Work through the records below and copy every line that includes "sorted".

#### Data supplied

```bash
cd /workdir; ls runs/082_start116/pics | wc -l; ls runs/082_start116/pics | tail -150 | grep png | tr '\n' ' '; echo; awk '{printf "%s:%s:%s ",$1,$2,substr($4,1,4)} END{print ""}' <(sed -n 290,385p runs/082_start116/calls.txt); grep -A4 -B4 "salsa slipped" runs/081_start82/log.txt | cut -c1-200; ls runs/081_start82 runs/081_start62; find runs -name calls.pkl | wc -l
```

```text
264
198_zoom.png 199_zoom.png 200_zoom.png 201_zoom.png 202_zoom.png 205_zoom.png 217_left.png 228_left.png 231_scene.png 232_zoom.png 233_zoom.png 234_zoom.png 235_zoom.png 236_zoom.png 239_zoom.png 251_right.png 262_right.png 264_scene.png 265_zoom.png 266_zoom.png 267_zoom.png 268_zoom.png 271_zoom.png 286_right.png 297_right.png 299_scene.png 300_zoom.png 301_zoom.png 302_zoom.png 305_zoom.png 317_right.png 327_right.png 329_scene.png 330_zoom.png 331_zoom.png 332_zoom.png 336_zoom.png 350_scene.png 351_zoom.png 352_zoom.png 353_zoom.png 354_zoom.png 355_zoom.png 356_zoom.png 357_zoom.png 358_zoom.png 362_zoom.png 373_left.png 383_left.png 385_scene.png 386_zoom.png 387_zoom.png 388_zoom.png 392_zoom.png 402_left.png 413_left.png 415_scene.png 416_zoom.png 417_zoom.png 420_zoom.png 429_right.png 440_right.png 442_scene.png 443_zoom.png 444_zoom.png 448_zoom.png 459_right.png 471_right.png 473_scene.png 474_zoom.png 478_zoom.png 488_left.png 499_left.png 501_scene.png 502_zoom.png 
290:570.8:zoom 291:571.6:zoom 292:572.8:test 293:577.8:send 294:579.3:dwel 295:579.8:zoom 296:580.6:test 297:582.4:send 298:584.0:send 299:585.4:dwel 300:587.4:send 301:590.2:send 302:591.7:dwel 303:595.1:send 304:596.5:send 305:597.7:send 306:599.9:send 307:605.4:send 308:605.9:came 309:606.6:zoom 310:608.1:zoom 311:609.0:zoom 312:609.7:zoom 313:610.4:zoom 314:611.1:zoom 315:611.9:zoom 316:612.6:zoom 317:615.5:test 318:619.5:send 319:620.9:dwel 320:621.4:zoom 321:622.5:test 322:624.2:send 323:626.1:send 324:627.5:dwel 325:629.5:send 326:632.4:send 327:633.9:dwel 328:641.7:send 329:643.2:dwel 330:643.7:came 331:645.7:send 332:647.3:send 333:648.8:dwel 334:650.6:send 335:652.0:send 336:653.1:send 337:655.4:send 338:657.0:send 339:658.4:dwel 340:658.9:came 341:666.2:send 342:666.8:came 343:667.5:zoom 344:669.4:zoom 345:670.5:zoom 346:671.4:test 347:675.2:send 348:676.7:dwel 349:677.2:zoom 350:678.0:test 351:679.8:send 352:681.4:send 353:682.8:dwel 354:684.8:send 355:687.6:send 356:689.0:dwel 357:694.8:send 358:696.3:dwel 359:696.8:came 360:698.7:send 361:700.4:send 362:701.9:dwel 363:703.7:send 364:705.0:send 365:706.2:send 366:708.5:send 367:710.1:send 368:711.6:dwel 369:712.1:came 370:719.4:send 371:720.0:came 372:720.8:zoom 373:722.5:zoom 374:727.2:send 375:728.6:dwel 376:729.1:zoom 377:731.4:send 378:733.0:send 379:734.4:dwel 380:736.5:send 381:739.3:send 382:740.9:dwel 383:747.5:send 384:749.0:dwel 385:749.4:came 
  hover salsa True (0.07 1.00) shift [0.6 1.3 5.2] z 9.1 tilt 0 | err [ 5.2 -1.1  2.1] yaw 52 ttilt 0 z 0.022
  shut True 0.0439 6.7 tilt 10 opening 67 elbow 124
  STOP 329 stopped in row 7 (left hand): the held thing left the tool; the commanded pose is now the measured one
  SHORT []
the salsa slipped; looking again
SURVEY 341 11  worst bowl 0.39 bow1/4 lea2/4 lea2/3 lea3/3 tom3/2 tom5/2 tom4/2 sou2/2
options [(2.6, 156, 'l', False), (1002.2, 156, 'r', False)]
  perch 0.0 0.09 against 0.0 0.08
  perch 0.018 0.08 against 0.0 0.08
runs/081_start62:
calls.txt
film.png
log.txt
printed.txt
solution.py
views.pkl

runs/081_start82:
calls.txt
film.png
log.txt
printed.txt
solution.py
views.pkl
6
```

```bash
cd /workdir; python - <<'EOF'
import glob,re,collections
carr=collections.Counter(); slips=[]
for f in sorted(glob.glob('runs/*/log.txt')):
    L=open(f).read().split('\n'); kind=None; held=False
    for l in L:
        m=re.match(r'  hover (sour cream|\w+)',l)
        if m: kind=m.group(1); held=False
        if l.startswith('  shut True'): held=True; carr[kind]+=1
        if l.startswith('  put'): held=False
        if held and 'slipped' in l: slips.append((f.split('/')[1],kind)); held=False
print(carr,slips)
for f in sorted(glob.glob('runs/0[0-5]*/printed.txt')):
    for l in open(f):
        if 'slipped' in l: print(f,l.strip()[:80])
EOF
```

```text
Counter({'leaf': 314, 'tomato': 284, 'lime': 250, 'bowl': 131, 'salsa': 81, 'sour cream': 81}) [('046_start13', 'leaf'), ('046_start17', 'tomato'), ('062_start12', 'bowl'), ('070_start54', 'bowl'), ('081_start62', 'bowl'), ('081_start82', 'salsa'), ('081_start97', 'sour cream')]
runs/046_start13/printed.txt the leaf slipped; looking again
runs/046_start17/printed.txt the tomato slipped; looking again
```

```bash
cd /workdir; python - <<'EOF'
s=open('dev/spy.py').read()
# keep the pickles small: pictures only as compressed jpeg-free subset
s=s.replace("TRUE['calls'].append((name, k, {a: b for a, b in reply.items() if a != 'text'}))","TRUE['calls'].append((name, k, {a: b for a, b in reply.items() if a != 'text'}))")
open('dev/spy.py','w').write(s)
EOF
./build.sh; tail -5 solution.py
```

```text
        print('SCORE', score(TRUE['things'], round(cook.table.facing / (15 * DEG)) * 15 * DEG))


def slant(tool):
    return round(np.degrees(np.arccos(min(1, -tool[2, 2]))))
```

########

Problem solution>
for f in sorted(glob.glob('runs/*/log.txt')):
for f in sorted(glob.glob('runs/0[0-5]*/printed.txt')):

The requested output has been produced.